Il y a quelques semaines, les autorités de Phnom Penh ont lancé une vaste opération de contrôle à travers la ville afin de contraindre les pharmacies à se mettre en règle.

Selon elles, sur les 527 pharmacies installées dans la capitale, 155 d’entre elles seulement ne disposeraient pas de licences, un chiffre qui apparait pourtant bien faible pour qui connait la capitale. Quoiqu’il en soit 9 d’entre elles ont catégoriquement refusé de souscrire une licence et continuent de vendre des médicaments contrefaits. « Nous leur avons répété maintes fois qu’elles devaient se mettre en règle et comme elles refusent nous allons ordonner leur fermetures immédiates» déclare Sok Sokun, directeur du département de la santé de la ville. 110 autres pharmacies, également dans le collimateur des autorités, devraient subir le même sort, a t-il ajouté sans toutefois avancer de date.

100 millions de dollars en 2008

« Depuis quelques années, le secteur pharmaceutique est en plein expansion. Les ventes de médicaments ont triplé au cours des cinq dernières années, affirme Yim Yann, Président de l’Association des Pharmaciens Cambodgiens. Pour la seule année 2008, elles ont rapporté 100 millions de dollars ».

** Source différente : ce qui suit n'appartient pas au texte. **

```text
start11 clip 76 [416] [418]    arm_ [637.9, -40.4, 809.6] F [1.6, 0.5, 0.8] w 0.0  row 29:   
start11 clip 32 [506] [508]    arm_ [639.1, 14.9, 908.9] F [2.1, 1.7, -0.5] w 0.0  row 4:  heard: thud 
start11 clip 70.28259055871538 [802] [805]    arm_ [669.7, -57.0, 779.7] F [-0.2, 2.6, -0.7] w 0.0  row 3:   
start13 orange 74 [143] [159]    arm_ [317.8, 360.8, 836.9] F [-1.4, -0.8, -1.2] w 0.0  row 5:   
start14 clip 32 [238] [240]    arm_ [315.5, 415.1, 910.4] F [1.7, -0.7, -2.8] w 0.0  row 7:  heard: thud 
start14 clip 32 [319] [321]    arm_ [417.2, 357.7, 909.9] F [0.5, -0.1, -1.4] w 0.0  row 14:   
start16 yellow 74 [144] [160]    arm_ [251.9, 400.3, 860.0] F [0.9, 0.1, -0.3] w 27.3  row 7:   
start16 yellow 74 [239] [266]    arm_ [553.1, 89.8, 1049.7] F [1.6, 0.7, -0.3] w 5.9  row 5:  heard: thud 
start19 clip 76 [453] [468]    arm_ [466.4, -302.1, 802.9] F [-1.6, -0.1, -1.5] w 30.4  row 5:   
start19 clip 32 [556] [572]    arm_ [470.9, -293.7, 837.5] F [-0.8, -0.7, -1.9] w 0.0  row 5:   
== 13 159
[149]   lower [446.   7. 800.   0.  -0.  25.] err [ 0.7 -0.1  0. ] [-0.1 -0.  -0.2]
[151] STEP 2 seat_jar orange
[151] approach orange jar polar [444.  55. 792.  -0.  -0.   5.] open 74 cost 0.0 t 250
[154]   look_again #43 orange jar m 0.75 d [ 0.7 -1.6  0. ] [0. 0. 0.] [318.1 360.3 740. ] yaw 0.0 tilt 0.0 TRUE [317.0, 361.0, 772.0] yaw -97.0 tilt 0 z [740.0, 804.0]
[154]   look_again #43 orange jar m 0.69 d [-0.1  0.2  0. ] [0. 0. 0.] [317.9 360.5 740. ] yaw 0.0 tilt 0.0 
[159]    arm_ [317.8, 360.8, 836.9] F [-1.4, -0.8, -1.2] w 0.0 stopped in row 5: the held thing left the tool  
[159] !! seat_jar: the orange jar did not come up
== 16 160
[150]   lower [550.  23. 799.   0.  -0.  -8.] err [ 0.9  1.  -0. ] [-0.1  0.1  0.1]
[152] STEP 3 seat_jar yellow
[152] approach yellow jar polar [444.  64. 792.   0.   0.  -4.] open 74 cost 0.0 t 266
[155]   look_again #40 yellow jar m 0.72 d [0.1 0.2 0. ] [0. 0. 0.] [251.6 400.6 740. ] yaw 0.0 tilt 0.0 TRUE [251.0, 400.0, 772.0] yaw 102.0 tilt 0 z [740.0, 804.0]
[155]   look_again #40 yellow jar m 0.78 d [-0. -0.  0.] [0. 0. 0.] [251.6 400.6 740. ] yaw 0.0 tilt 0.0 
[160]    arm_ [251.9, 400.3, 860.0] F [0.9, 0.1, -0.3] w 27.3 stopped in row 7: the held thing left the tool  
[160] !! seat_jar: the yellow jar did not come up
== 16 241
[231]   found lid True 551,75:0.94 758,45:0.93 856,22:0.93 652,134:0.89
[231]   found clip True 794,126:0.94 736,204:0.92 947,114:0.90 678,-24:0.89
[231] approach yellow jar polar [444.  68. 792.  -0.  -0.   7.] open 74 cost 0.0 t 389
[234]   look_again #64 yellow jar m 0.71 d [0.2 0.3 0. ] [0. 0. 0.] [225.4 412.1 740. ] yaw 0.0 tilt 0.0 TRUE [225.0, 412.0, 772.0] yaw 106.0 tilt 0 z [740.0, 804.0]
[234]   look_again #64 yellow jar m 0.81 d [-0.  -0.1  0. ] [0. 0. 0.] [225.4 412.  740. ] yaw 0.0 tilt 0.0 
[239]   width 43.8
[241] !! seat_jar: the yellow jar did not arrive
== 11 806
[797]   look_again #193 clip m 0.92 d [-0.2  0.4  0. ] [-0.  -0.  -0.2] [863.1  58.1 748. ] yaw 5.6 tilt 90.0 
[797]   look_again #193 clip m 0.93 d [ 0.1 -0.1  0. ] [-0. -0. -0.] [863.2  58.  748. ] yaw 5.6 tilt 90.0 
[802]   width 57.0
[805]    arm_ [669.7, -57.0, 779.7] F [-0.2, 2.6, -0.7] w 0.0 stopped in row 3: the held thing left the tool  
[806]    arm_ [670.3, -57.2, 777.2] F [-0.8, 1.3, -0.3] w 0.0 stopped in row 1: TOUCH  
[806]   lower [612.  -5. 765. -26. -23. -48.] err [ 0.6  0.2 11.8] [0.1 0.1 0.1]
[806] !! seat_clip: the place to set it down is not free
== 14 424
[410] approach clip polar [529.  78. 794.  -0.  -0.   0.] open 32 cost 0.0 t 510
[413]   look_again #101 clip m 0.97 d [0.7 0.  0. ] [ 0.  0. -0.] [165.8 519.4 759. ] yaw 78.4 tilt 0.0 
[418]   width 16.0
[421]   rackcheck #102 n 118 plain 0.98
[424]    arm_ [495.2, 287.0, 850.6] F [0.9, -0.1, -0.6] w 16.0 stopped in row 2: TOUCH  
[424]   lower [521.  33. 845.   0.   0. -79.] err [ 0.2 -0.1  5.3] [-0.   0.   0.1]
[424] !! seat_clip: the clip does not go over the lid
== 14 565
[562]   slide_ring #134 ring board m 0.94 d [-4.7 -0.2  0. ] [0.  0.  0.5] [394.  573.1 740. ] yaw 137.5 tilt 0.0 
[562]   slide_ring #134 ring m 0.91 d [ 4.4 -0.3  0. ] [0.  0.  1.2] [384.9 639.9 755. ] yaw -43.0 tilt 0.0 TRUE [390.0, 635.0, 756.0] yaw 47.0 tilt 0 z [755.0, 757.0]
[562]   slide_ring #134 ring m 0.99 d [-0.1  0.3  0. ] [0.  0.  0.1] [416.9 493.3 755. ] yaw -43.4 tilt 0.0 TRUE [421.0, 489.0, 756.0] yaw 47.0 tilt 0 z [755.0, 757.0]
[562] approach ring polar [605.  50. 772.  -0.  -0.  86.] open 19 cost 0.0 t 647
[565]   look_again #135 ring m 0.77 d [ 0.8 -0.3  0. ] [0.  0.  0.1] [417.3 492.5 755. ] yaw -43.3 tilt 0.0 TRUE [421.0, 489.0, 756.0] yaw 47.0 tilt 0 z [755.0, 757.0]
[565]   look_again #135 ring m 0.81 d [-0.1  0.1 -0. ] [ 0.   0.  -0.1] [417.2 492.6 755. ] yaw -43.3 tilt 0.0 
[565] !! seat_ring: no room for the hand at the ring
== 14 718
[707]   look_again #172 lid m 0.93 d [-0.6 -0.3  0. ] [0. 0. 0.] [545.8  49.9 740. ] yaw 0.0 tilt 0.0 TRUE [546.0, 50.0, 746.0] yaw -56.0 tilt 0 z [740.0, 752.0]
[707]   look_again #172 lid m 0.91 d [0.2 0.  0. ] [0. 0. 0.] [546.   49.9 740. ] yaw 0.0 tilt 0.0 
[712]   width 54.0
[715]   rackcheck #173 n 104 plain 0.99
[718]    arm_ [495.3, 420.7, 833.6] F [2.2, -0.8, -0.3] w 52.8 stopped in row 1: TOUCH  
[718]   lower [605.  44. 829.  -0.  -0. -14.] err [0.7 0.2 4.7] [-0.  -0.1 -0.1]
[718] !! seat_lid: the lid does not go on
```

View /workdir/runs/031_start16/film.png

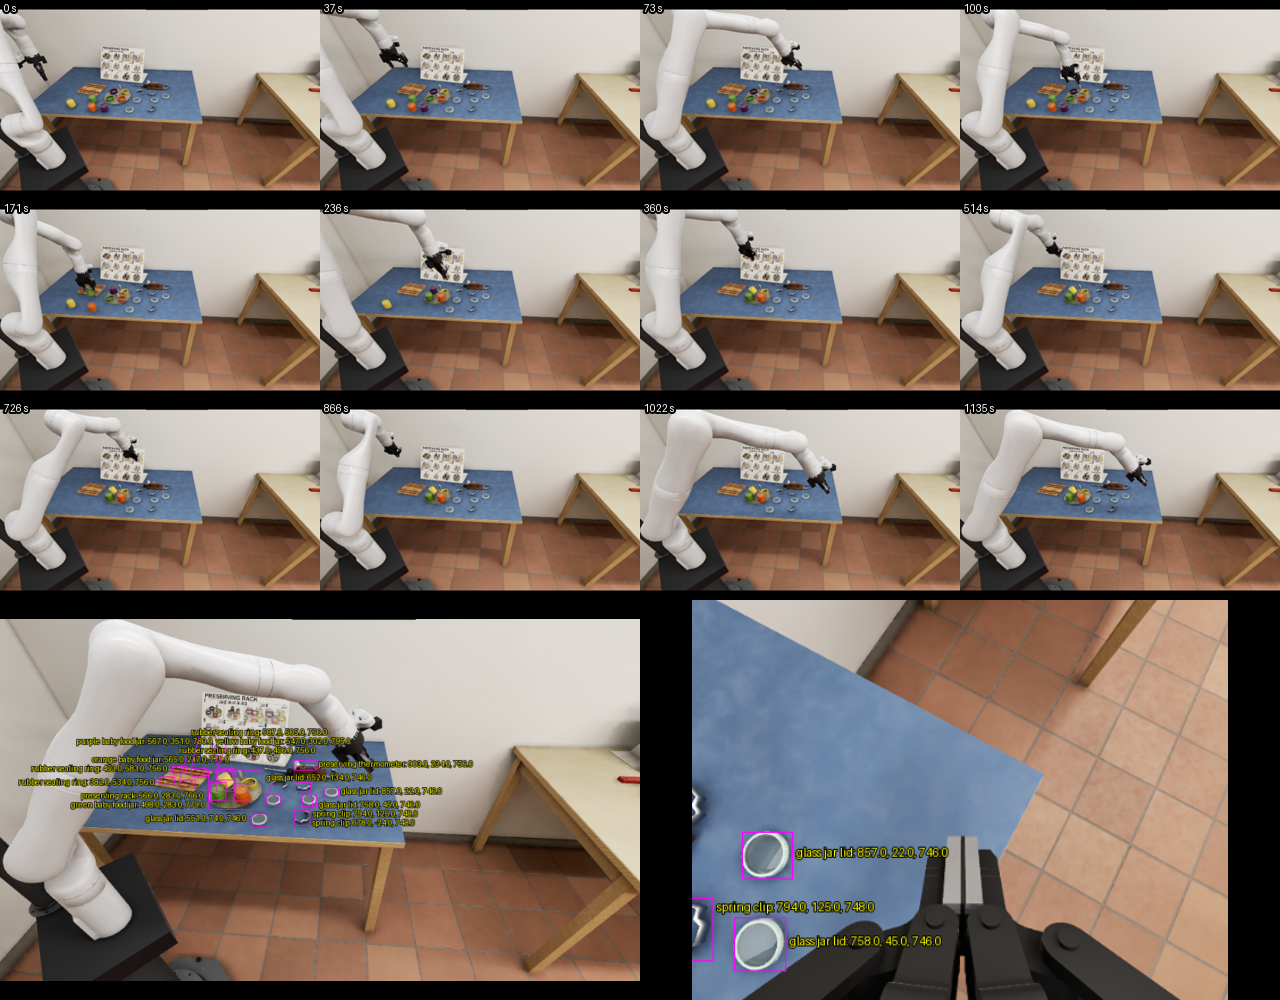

130 importateurs et grossistes étrangers se partagent le marché: ils sont Chinois, Malais, Bangladeshi, Français, Indonésiens ou Américains. A ces importateurs, il convient d’ajouter 7 fabricants implantés au Cambodge, lesquels fournirait 30% des besoins de la population.

Mais selon Yim Yann, c’est précisément en raison de la multiplicité des fournisseurs qu’il est quasiment impossible de contrôler la qualité des médicaments distribués.

L’Organisation Mondiale de la Santé ainsi que divers instituts de santé ont élaboré des standards et des protocoles à destination des pharmaciens. Ce travail a déjà permis d’évincer bon nombre d’échoppes totalement en infraction avec les critères retenus. Ainsi depuis 2005, un millier de pharmacies aurait été contraintes de fermer leurs portes au Cambodge.

400 à 500 pharmaciens diplômés

 

Au Cambodge comme dans beaucoup de pays en voie de développement, la compétence fait cruellement défaut. En pratique, rien de plus facile que d’ouvrir une pharmacie. Il suffit de louer une boutique et d’acheter un stock de médicaments.

Pourtant la loi existe. Sur le papier, toute pharmacie doit être détentrice d’une licence, laquelle est délivrée par le ministère de la santé aux seuls pharmaciens diplômés.

Et c’est bien là que le bas blesse puisque qu’on recense 400 ou 500 pharmaciens diplômés dans tout le Cambodge pour 2000 pharmacies ouvertes.

Si plus de la moitié des pharmacies n’ont aucune licence, d’autres l’ont obtenus tout illégalement grâce à des pharmaciens diplômés qui servent de prête-noms. Dans les faits ceux-ci n’ont aucune implication dans l’exploitation du commerce. Ils se contentent de toucher une rétribution mensuelle pour « bons et loyaux services ».
Trois chaines de pharmacies de qualité, U-Care, Pharmat et Pharmalink ont fait leur apparition ces dernières années, principalement à Phnom Penh. Elles s’adressent à une clientèle aisée, expatriée ou cambodgienne, qui y trouve aussi des produits de confort et des soins de beauté. Si ces pharmacies contribuent à donner une meilleure image du secteur, elles restent néanmoins inaccessibles à une majorité de cambodgiens.

Bref c’est toujours la même chanson : les médicaments de qualité sont réservés à ceux qui en ont les moyens mais le gros de la population ne peut y accéder.